President Mary McAleese has made a plea for better access to education and employment for Ireland's disabled.
At a lecture this morning, the first in series on living with disabilities in Ireland, Mrs McAleese said the country had some "distance to travel" in helping such citizens reach their potential.
"In so many deeply embedded and insidious ways our disabled citizens find themselves in cul de sacs which are frustrating and dispiriting," she told the Association for Higher Education Access and Disability (Ahead) audience.
Mary McAleese
Moves by the education sector - including establishing disability officers and moving away from segregated to mainstream education - were "healthy signs", but unemployment rates for people with a disability, including graduates, remained much higher, she said.
She said access to education was at the heart of "dignity and freedom" and that too many people with disability faced blocks.
She highlighted the plight of a wheelchair-bound man who had applied to do medicine but had been rejected despite achieving straight "As". "The reason he was excluded was that the buildings he would need to access as a medical student were unsuited to wheelchairs," the president said.
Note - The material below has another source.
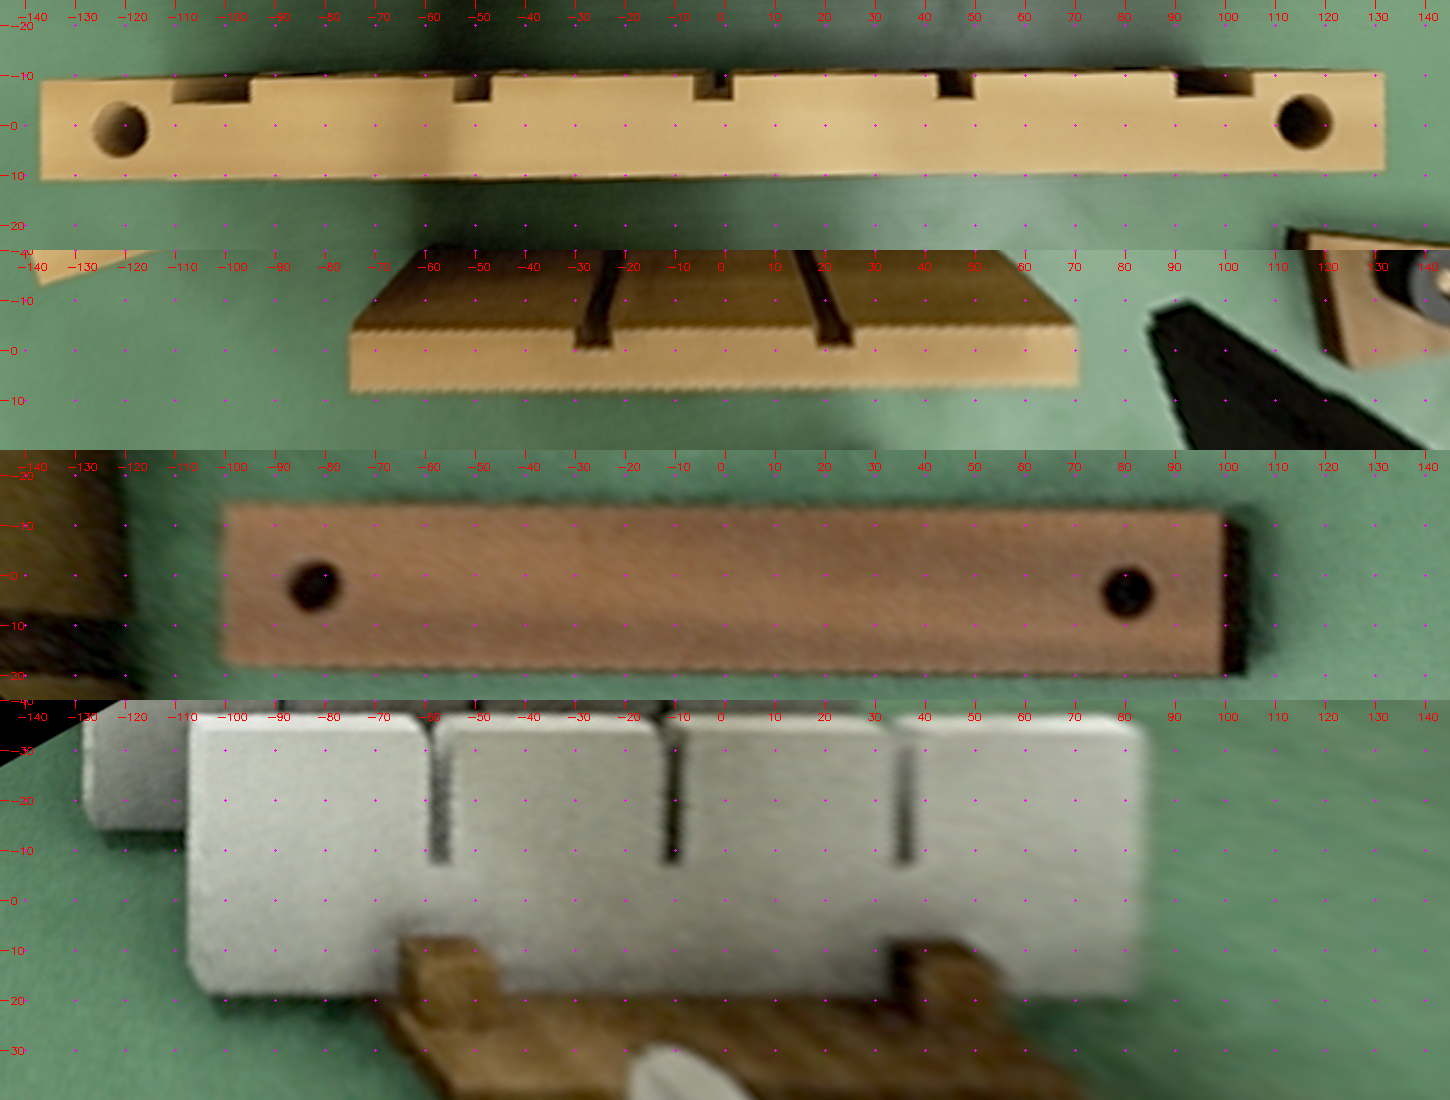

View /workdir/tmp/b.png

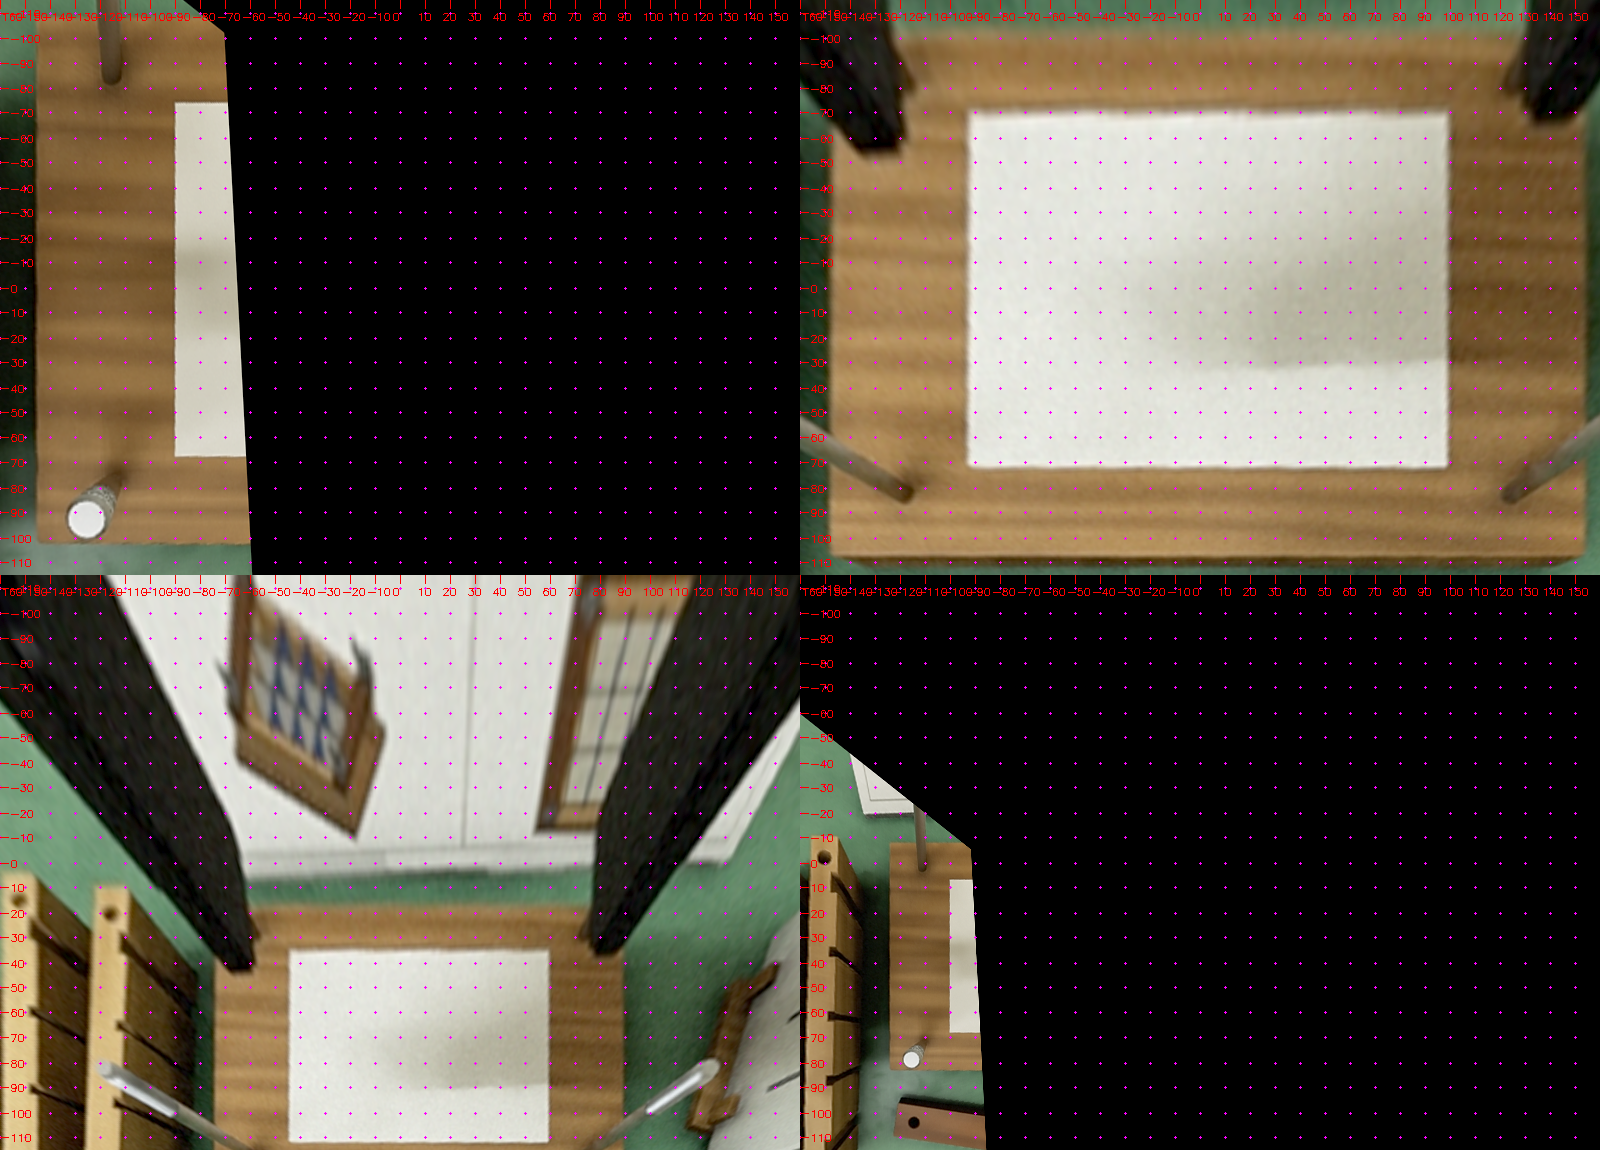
Mrs McAleese said growing numbers of young adults with disability had grown up with disability and equality legislation that had sharpened their awareness and the world needed to be ready for them.
There was momentum in Ireland for a society in which the disabled lived lives as independent and fulfilled as is humanly possible, she said. "It is only when we arrive at that Ireland that we can say we have completed the ideal of our Republic."
The lecture series - "Disability And Contemporary Ireland' - has been organised by Ahead and will bring together disabled organisations in an effort to change employment structures and practice.